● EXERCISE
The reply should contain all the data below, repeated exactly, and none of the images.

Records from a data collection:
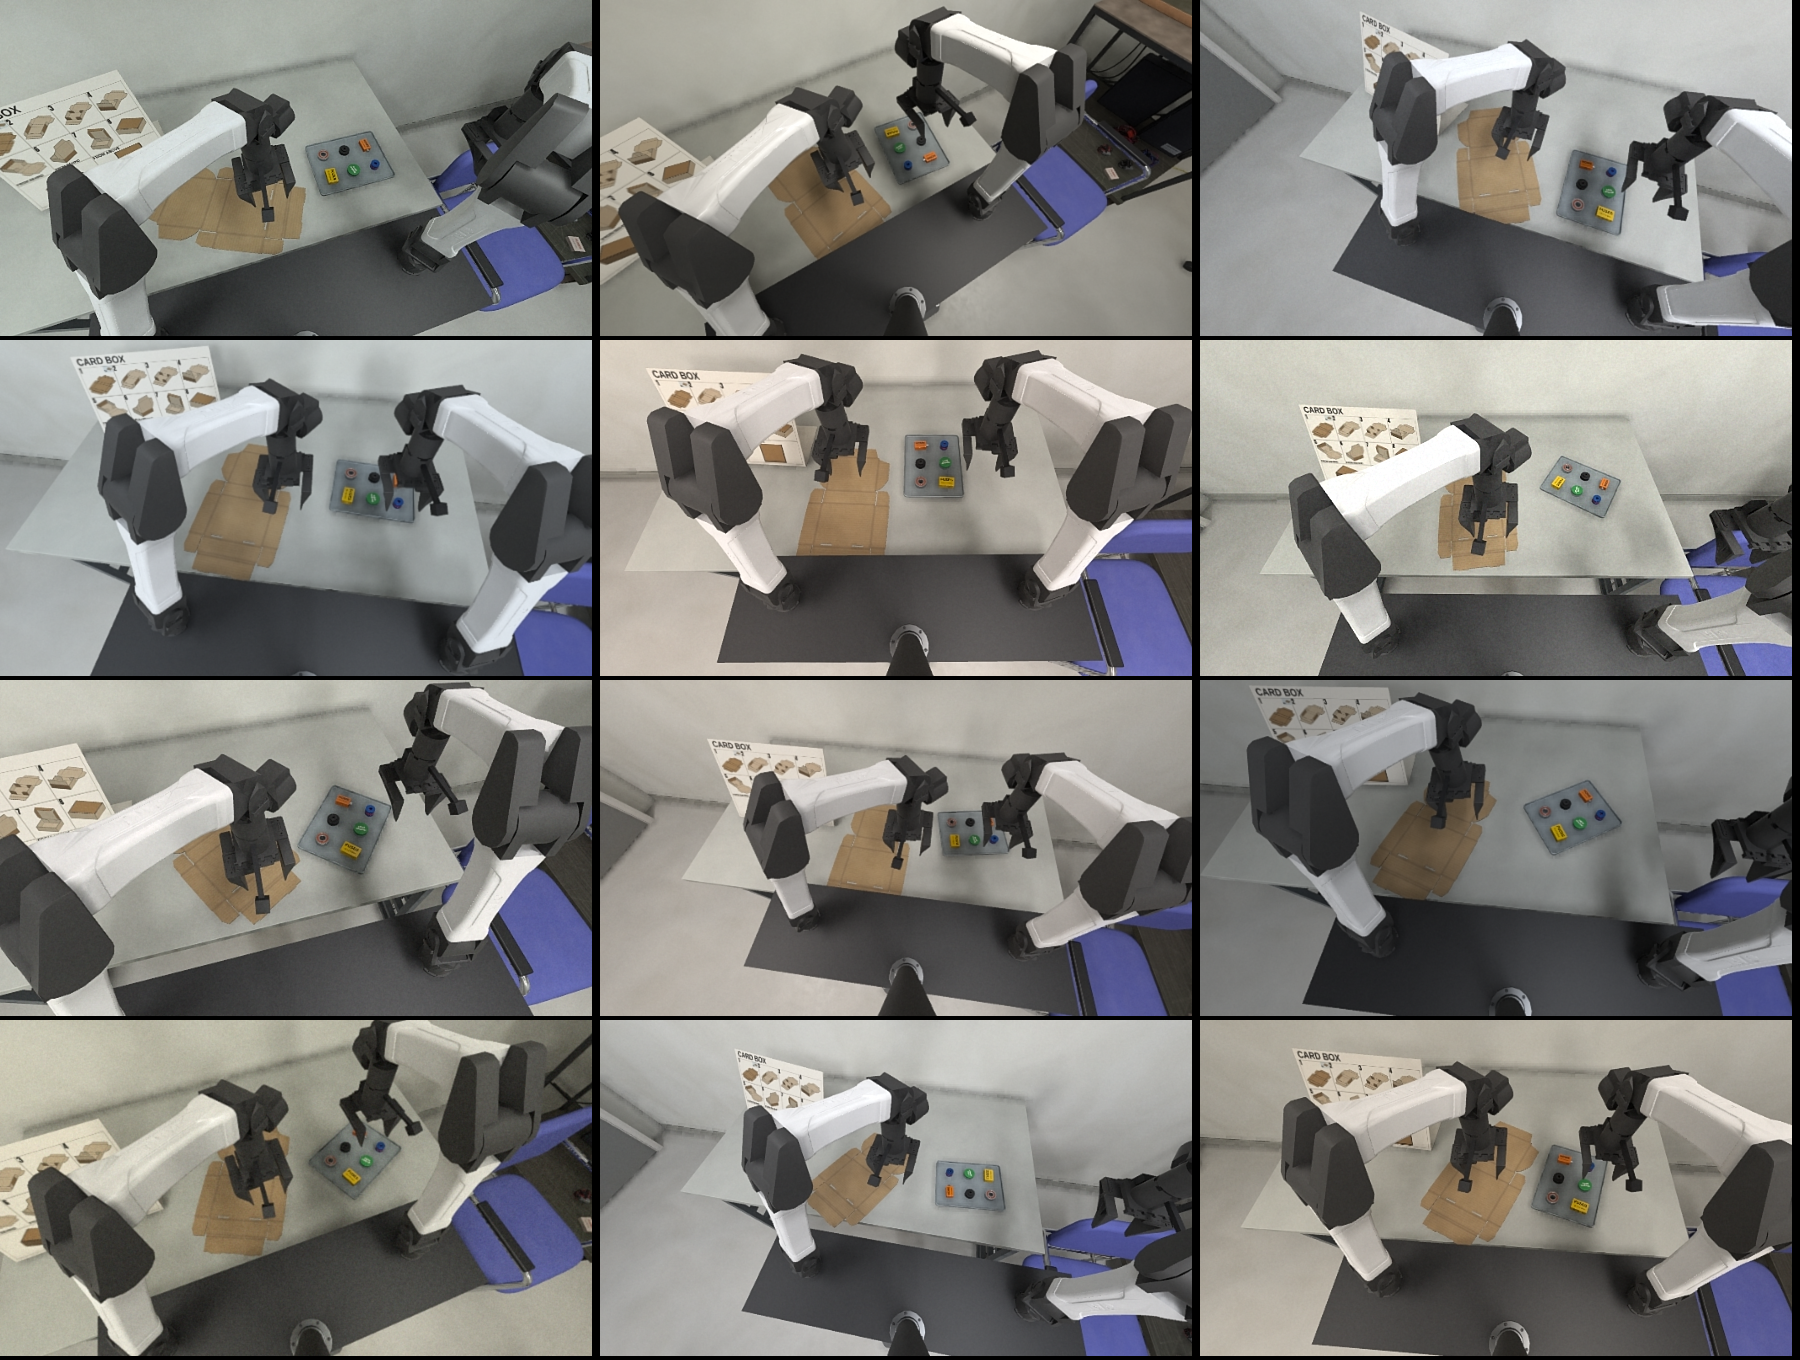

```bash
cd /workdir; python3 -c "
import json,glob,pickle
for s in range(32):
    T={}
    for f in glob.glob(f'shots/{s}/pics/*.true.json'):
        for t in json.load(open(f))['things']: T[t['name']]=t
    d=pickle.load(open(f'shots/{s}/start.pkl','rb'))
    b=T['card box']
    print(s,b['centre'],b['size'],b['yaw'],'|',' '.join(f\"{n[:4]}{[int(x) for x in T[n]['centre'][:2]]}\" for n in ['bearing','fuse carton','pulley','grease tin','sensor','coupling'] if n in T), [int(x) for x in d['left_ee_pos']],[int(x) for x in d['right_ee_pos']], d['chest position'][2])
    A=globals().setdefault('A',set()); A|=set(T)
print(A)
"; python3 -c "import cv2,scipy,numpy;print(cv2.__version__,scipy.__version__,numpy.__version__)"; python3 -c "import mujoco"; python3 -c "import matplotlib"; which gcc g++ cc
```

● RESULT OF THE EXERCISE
```bash
cd /workdir; python3 -c "
import json,glob,pickle
for s in range(32):
    T={}
    for f in glob.glob(f'shots/{s}/pics/*.true.json'):
        for t in json.load(open(f))['things']: T[t['name']]=t
    d=pickle.load(open(f'shots/{s}/start.pkl','rb'))
    b=T['card box']
    print(s,b['centre'],b['size'],b['yaw'],'|',' '.join(f\"{n[:4]}{[int(x) for x in T[n]['centre'][:2]]}\" for n in ['bearing','fuse carton','pulley','grease tin','sensor','coupling'] if n in T), [int(x) for x in d['left_ee_pos']],[int(x) for x in d['right_ee_pos']], d['chest position'][2])
    A=globals().setdefault('A',set()); A|=set(T)
print(A)
"; python3 -c "import cv2,scipy,numpy;print(cv2.__version__,scipy.__version__,numpy.__version__)"; python3 -c "import mujoco"; python3 -c "import matplotlib"; which gcc g++ cc
```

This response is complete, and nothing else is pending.